How did BigStar do that? First, it carefully limited press-release distribution to one per week to heighten the impact of each story. Also, the company released only the news that would be relevant to reporters, such as “BigStar is in talks with X to create a new way to select favorite videos online” or “BigStar releases its third ad campaign of the year.” For news on promotions or consumer angles, targeted pitches to vertical markets and goody bags for key reporters fit the bill. The Academy Awards ceremony, for instance, made for a nice news hook and a “peg” for all entertainment-oriented journalists.

The year 2000 was the year when the Oscars (the statuettes themselves) had gone missing, as the saying goes. Ultimately, they turned up in a West Hollywood dumping ground. To play up the comical angle of all this, BigStar commissioned chocolate statuettes that looked like Oscars, put them in tiny garbage can-like creations, and messengered them to reporters. (A few got lost, of course, making it an even funnier story.)
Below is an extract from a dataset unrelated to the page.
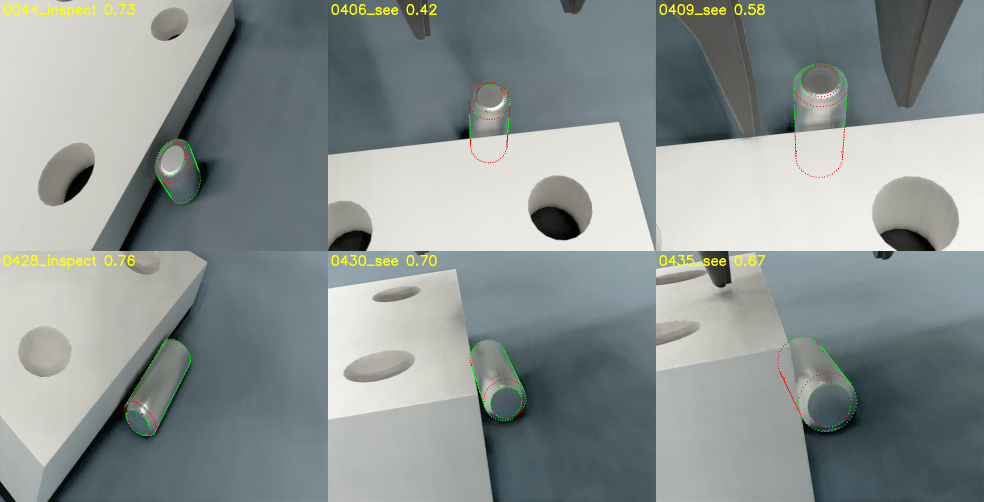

Another approach played off the rent-versus-buy angle for videos and DVDs: Why rent when, for a few dollars more, you can own a movie forever? Tongue firmly in cheek, the company placed an ad in Times Square in New York that said, “Stop paying rent. www.bigstar.com!” It also parked a VW Beetle with the same slogan outside a major Blockbuster’s store and watched with glee (from a publicity perspective) as the employees called the police. Don’t try this at home, folks—we’re not suggesting you dream up stunts that could put you on the wrong side of the law. The point here is that the outlandishness of this act drew a lot of attention to BigStar.

The company also got a lot of attention for its IPO, for some unusual reasons that turned into a terrific news hook. Blockbuster missed a deadline to go public. By contrast, BigStar finished its IPO right on schedule. It used this David/Goliath angle to great advantage in the press.

The Story of the Season

In order to spotlight your company effectively, it’s important to grasp what is getting the media’s attention right now. What is it that you’re actually looking for? The most important part of this story is the seasonal aspect, something so big that it gets everyone’s attention.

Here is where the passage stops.